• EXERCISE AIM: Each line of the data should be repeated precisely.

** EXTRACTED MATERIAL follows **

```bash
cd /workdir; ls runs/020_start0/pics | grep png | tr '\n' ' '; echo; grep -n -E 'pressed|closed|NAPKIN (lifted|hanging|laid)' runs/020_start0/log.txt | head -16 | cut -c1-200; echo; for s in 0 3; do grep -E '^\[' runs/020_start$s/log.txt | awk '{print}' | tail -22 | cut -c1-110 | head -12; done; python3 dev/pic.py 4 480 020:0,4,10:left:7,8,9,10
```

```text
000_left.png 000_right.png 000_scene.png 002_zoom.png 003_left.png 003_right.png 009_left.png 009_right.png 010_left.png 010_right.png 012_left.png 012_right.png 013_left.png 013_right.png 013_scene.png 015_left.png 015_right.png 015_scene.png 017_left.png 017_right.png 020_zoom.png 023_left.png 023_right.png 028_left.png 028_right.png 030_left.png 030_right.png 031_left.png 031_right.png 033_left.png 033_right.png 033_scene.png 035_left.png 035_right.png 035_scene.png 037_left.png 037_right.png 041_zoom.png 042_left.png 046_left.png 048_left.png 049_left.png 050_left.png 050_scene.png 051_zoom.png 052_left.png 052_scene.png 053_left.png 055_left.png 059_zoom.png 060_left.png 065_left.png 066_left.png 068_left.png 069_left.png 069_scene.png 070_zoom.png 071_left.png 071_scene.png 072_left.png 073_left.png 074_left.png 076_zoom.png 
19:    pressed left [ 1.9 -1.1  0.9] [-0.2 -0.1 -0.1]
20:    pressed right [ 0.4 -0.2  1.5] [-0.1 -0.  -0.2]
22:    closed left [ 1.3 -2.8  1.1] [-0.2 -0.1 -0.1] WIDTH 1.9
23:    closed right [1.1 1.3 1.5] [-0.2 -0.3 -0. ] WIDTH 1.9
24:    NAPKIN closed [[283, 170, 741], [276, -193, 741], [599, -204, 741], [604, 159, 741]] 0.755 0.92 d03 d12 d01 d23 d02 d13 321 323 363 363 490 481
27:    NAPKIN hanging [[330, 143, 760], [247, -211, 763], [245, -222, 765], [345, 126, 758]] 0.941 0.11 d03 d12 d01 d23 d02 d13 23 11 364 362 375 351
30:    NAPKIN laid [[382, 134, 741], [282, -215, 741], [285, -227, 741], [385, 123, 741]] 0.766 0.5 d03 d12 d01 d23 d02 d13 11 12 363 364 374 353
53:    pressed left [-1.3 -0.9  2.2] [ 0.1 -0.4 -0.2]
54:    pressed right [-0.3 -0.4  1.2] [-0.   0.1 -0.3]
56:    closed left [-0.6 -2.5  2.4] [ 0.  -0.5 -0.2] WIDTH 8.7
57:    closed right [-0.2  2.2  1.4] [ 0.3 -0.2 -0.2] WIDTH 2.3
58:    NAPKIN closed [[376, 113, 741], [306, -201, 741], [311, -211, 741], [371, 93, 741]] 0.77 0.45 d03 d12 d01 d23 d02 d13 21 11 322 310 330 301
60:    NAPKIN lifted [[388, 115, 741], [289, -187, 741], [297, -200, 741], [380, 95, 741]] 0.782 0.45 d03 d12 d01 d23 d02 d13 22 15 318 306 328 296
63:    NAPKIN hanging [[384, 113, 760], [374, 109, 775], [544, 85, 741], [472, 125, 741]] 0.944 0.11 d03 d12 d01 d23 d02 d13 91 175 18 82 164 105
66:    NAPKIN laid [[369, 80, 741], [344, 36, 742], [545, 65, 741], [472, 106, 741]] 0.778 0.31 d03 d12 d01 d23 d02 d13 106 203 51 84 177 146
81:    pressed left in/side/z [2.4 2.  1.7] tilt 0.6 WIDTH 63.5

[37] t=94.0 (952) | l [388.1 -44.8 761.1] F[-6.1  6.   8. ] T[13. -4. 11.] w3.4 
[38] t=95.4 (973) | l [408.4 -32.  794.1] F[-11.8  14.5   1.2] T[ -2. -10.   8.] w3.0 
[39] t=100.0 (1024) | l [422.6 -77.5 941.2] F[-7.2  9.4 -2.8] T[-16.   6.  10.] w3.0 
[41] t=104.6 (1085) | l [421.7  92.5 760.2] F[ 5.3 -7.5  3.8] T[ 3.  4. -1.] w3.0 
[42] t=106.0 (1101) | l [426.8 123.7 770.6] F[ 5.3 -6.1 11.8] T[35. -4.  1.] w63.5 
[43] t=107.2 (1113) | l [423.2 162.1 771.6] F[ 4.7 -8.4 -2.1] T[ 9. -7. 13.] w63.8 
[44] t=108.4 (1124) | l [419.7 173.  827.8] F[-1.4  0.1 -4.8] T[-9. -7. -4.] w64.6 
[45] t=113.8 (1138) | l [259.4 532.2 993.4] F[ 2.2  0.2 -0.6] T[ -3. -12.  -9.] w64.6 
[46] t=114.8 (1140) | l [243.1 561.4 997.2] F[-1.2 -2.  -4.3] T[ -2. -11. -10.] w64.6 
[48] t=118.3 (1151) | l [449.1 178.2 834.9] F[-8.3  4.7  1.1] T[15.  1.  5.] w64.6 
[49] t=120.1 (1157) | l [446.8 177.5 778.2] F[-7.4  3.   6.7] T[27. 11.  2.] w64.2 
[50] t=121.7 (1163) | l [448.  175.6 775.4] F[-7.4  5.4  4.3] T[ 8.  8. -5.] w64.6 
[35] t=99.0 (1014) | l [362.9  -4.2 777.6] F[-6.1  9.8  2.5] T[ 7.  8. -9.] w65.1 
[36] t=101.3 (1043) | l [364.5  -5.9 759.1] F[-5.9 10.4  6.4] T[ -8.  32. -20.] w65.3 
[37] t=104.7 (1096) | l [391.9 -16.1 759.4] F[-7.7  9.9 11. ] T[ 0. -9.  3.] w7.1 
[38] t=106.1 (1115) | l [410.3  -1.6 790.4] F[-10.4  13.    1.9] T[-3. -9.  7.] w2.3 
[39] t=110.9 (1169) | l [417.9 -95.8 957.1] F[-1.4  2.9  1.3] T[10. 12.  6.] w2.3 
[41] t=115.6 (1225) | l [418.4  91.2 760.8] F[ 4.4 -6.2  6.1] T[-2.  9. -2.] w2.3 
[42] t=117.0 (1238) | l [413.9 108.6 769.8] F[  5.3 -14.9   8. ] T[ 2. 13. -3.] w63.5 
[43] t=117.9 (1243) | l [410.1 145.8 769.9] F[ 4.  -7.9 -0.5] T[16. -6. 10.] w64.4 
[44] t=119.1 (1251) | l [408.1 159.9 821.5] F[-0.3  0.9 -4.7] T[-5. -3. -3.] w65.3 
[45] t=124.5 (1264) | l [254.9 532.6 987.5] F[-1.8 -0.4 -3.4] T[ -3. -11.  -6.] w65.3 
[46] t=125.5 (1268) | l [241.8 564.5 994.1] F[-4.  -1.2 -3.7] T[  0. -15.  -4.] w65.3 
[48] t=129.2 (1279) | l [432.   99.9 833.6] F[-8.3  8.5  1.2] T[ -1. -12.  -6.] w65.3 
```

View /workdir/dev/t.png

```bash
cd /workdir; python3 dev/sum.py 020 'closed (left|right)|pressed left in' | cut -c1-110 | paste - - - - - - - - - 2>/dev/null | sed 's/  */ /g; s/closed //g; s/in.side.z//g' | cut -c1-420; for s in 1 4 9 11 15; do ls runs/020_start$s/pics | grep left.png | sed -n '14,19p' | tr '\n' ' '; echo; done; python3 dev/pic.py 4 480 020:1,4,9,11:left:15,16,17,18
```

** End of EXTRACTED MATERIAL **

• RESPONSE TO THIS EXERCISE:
```bash
cd /workdir; ls runs/020_start0/pics | grep png | tr '\n' ' '; echo; grep -n -E 'pressed|closed|NAPKIN (lifted|hanging|laid)' runs/020_start0/log.txt | head -16 | cut -c1-200; echo; for s in 0 3; do grep -E '^\[' runs/020_start$s/log.txt | awk '{print}' | tail -22 | cut -c1-110 | head -12; done; python3 dev/pic.py 4 480 020:0,4,10:left:7,8,9,10
```

```text
000_left.png 000_right.png 000_scene.png 002_zoom.png 003_left.png 003_right.png 009_left.png 009_right.png 010_left.png 010_right.png 012_left.png 012_right.png 013_left.png 013_right.png 013_scene.png 015_left.png 015_right.png 015_scene.png 017_left.png 017_right.png 020_zoom.png 023_left.png 023_right.png 028_left.png 028_right.png 030_left.png 030_right.png 031_left.png 031_right.png 033_left.png 033_right.png 033_scene.png 035_left.png 035_right.png 035_scene.png 037_left.png 037_right.png 041_zoom.png 042_left.png 046_left.png 048_left.png 049_left.png 050_left.png 050_scene.png 051_zoom.png 052_left.png 052_scene.png 053_left.png 055_left.png 059_zoom.png 060_left.png 065_left.png 066_left.png 068_left.png 069_left.png 069_scene.png 070_zoom.png 071_left.png 071_scene.png 072_left.png 073_left.png 074_left.png 076_zoom.png 
19:    pressed left [ 1.9 -1.1  0.9] [-0.2 -0.1 -0.1]
20:    pressed right [ 0.4 -0.2  1.5] [-0.1 -0.  -0.2]
22:    closed left [ 1.3 -2.8  1.1] [-0.2 -0.1 -0.1] WIDTH 1.9
23:    closed right [1.1 1.3 1.5] [-0.2 -0.3 -0. ] WIDTH 1.9
24:    NAPKIN closed [[283, 170, 741], [276, -193, 741], [599, -204, 741], [604, 159, 741]] 0.755 0.92 d03 d12 d01 d23 d02 d13 321 323 363 363 490 481
27:    NAPKIN hanging [[330, 143, 760], [247, -211, 763], [245, -222, 765], [345, 126, 758]] 0.941 0.11 d03 d12 d01 d23 d02 d13 23 11 364 362 375 351
30:    NAPKIN laid [[382, 134, 741], [282, -215, 741], [285, -227, 741], [385, 123, 741]] 0.766 0.5 d03 d12 d01 d23 d02 d13 11 12 363 364 374 353
53:    pressed left [-1.3 -0.9  2.2] [ 0.1 -0.4 -0.2]
54:    pressed right [-0.3 -0.4  1.2] [-0.   0.1 -0.3]
56:    closed left [-0.6 -2.5  2.4] [ 0.  -0.5 -0.2] WIDTH 8.7
57:    closed right [-0.2  2.2  1.4] [ 0.3 -0.2 -0.2] WIDTH 2.3
58:    NAPKIN closed [[376, 113, 741], [306, -201, 741], [311, -211, 741], [371, 93, 741]] 0.77 0.45 d03 d12 d01 d23 d02 d13 21 11 322 310 330 301
60:    NAPKIN lifted [[388, 115, 741], [289, -187, 741], [297, -200, 741], [380, 95, 741]] 0.782 0.45 d03 d12 d01 d23 d02 d13 22 15 318 306 328 296
63:    NAPKIN hanging [[384, 113, 760], [374, 109, 775], [544, 85, 741], [472, 125, 741]] 0.944 0.11 d03 d12 d01 d23 d02 d13 91 175 18 82 164 105
66:    NAPKIN laid [[369, 80, 741], [344, 36, 742], [545, 65, 741], [472, 106, 741]] 0.778 0.31 d03 d12 d01 d23 d02 d13 106 203 51 84 177 146
81:    pressed left in/side/z [2.4 2.  1.7] tilt 0.6 WIDTH 63.5

[37] t=94.0 (952) | l [388.1 -44.8 761.1] F[-6.1  6.   8. ] T[13. -4. 11.] w3.4 
[38] t=95.4 (973) | l [408.4 -32.  794.1] F[-11.8  14.5   1.2] T[ -2. -10.   8.] w3.0 
[39] t=100.0 (1024) | l [422.6 -77.5 941.2] F[-7.2  9.4 -2.8] T[-16.   6.  10.] w3.0 
[41] t=104.6 (1085) | l [421.7  92.5 760.2] F[ 5.3 -7.5  3.8] T[ 3.  4. -1.] w3.0 
[42] t=106.0 (1101) | l [426.8 123.7 770.6] F[ 5.3 -6.1 11.8] T[35. -4.  1.] w63.5 
[43] t=107.2 (1113) | l [423.2 162.1 771.6] F[ 4.7 -8.4 -2.1] T[ 9. -7. 13.] w63.8 
[44] t=108.4 (1124) | l [419.7 173.  827.8] F[-1.4  0.1 -4.8] T[-9. -7. -4.] w64.6 
[45] t=113.8 (1138) | l [259.4 532.2 993.4] F[ 2.2  0.2 -0.6] T[ -3. -12.  -9.] w64.6 
[46] t=114.8 (1140) | l [243.1 561.4 997.2] F[-1.2 -2.  -4.3] T[ -2. -11. -10.] w64.6 
[48] t=118.3 (1151) | l [449.1 178.2 834.9] F[-8.3  4.7  1.1] T[15.  1.  5.] w64.6 
[49] t=120.1 (1157) | l [446.8 177.5 778.2] F[-7.4  3.   6.7] T[27. 11.  2.] w64.2 
[50] t=121.7 (1163) | l [448.  175.6 775.4] F[-7.4  5.4  4.3] T[ 8.  8. -5.] w64.6 
[35] t=99.0 (1014) | l [362.9  -4.2 777.6] F[-6.1  9.8  2.5] T[ 7.  8. -9.] w65.1 
[36] t=101.3 (1043) | l [364.5  -5.9 759.1] F[-5.9 10.4  6.4] T[ -8.  32. -20.] w65.3 
[37] t=104.7 (1096) | l [391.9 -16.1 759.4] F[-7.7  9.9 11. ] T[ 0. -9.  3.] w7.1 
[38] t=106.1 (1115) | l [410.3  -1.6 790.4] F[-10.4  13.    1.9] T[-3. -9.  7.] w2.3 
[39] t=110.9 (1169) | l [417.9 -95.8 957.1] F[-1.4  2.9  1.3] T[10. 12.  6.] w2.3 
[41] t=115.6 (1225) | l [418.4  91.2 760.8] F[ 4.4 -6.2  6.1] T[-2.  9. -2.] w2.3 
[42] t=117.0 (1238) | l [413.9 108.6 769.8] F[  5.3 -14.9   8. ] T[ 2. 13. -3.] w63.5 
[43] t=117.9 (1243) | l [410.1 145.8 769.9] F[ 4.  -7.9 -0.5] T[16. -6. 10.] w64.4 
[44] t=119.1 (1251) | l [408.1 159.9 821.5] F[-0.3  0.9 -4.7] T[-5. -3. -3.] w65.3 
[45] t=124.5 (1264) | l [254.9 532.6 987.5] F[-1.8 -0.4 -3.4] T[ -3. -11.  -6.] w65.3 
[46] t=125.5 (1268) | l [241.8 564.5 994.1] F[-4.  -1.2 -3.7] T[  0. -15.  -4.] w65.3 
[48] t=129.2 (1279) | l [432.   99.9 833.6] F[-8.3  8.5  1.2] T[ -1. -12.  -6.] w65.3 
```

View /workdir/dev/t.png

```bash
cd /workdir; python3 dev/sum.py 020 'closed (left|right)|pressed left in' | cut -c1-110 | paste - - - - - - - - - 2>/dev/null | sed 's/  */ /g; s/closed //g; s/in.side.z//g' | cut -c1-420; for s in 1 4 9 11 15; do ls runs/020_start$s/pics | grep left.png | sed -n '14,19p' | tr '\n' ' '; echo; done; python3 dev/pic.py 4 480 020:1,4,9,11:left:15,16,17,18
```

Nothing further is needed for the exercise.